I am not afraid of darkness but of light. My terror is not black but white. But it doesn’t matter now. All opposites fail to signify. There is nothing beneath the veil, below the surface, beyond the window, however beautiful the day may appear to be.
He sends for me again today. He says: ‘I want to fill you in on what will happen when we begin hypnotherapy.’
‘How are you going to do it?’ I say, not wanting to seem interested but needing to know nonetheless.
‘With a light.’ He opens a drawer and takes out something like a pen with a white light at the end that appears when he clicks it.
‘What do I do?’
‘Follow the light.’
‘Like the Israelites,’ I say.
‘I’m sorry?’
‘Nothing.’
‘We’ll be using counting,’ he says.
‘Will I be able to stop if I want to?’ I say.
‘Of course. You’re in the driving seat, Madeline. In any case, I shouldn’t worry; some of my patients actually enjoy being hypnotized.’

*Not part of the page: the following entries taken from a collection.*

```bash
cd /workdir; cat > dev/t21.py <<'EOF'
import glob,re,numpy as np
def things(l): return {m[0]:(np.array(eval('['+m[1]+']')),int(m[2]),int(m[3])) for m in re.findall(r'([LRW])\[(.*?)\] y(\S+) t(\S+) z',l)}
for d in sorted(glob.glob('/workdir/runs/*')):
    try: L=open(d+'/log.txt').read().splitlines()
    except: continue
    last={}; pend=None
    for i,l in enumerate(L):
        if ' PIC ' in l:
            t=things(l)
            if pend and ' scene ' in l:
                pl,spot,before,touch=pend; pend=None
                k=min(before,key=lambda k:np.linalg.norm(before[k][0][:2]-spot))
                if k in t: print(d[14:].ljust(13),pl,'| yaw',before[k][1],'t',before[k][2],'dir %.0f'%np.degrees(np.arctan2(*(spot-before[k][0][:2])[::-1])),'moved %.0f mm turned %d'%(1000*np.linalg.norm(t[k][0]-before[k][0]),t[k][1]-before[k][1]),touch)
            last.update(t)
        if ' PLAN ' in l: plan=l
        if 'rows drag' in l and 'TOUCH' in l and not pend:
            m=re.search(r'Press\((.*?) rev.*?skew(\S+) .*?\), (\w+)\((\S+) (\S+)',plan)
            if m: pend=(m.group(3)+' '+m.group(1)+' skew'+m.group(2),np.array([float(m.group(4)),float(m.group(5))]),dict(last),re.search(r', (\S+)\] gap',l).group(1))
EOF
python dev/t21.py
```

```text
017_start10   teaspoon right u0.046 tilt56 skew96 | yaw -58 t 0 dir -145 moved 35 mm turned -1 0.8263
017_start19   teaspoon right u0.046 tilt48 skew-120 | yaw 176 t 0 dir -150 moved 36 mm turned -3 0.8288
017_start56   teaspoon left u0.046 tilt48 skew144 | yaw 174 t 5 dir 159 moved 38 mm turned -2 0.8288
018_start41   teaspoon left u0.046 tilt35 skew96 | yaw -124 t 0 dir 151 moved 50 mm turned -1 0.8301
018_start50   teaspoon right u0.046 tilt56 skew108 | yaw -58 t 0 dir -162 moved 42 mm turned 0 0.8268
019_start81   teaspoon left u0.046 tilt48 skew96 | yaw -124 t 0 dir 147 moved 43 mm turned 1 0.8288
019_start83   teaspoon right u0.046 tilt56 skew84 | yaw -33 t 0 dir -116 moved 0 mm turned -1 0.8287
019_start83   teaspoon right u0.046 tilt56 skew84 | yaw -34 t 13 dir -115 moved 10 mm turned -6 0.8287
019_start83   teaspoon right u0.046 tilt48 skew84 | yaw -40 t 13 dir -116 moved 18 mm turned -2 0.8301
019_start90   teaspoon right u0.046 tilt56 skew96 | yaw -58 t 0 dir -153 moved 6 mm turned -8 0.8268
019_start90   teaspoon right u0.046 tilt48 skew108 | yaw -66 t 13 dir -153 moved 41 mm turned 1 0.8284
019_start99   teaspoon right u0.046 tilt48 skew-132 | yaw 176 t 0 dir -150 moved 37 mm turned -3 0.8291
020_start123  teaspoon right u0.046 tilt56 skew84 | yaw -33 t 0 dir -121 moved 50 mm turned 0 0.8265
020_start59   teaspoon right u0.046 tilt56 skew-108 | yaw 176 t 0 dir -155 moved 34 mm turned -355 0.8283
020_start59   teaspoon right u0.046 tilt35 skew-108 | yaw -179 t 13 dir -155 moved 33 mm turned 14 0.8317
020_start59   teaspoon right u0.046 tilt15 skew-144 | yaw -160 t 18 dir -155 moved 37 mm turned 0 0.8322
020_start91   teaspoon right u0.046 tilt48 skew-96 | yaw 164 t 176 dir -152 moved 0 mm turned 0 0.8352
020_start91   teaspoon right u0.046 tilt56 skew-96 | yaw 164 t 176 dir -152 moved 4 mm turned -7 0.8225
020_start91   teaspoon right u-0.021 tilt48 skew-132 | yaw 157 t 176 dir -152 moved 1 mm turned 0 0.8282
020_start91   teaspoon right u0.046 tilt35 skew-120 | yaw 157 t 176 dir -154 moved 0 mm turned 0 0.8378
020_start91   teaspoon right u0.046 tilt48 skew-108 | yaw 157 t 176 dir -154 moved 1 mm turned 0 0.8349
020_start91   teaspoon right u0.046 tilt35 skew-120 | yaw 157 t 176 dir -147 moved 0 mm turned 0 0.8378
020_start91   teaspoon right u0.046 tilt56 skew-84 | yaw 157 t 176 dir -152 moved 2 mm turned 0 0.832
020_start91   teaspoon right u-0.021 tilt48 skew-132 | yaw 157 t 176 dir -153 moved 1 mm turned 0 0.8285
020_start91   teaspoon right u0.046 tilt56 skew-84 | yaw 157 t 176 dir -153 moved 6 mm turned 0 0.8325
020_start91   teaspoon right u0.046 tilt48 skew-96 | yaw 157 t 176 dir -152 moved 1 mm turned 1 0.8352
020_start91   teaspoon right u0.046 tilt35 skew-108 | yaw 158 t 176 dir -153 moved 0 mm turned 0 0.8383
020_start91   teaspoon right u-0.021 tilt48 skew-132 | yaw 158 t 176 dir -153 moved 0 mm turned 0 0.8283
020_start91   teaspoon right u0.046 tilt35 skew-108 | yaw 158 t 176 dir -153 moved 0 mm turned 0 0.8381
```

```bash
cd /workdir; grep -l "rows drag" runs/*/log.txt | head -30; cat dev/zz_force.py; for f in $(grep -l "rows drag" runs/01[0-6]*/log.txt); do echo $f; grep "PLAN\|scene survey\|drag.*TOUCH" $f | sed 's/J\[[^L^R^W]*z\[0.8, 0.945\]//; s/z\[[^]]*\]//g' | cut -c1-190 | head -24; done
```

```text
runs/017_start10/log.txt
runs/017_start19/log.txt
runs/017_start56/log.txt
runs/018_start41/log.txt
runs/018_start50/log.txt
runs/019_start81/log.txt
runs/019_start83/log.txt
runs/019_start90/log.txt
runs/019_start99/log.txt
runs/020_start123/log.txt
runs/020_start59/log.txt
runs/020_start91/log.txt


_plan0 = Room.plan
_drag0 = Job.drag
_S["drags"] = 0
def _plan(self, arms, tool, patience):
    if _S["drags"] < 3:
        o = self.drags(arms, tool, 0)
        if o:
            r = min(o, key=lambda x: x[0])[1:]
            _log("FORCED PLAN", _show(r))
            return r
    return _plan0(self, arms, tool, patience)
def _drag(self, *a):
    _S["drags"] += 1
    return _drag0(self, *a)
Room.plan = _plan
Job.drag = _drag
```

He leans back in the chair, bobbing a little. ‘Now, in addition to the hypnotherapy I’m going to provide you with some new strategies to target your symptoms head-on.’
He hands me four sheets of paper. The first reads: ‘Lie or sit in a comfortable position. Breathe in for a count of ten through your nose …’ The second begins: ‘Imagine you are floating in a warm place …’ The third: ‘Lie on your back with your legs and arms …’ The fourth is a table with numerous boxes running along the top. The first box says: ‘Challenges to Initial Thoughts’.
‘Let’s run through the table,’ he says. ‘Okay: you feel some anxiety following a session. First of all, “Describe the Situation”.’
‘Describe the situation …?’
‘Yes. For example: “In my room”. It doesn’t have to be lengthy, but it gives us helpful biofeedback from which to map patterns. Then: “First Thoughts about the Situation”, such as “anxious about beginning new therapy”.’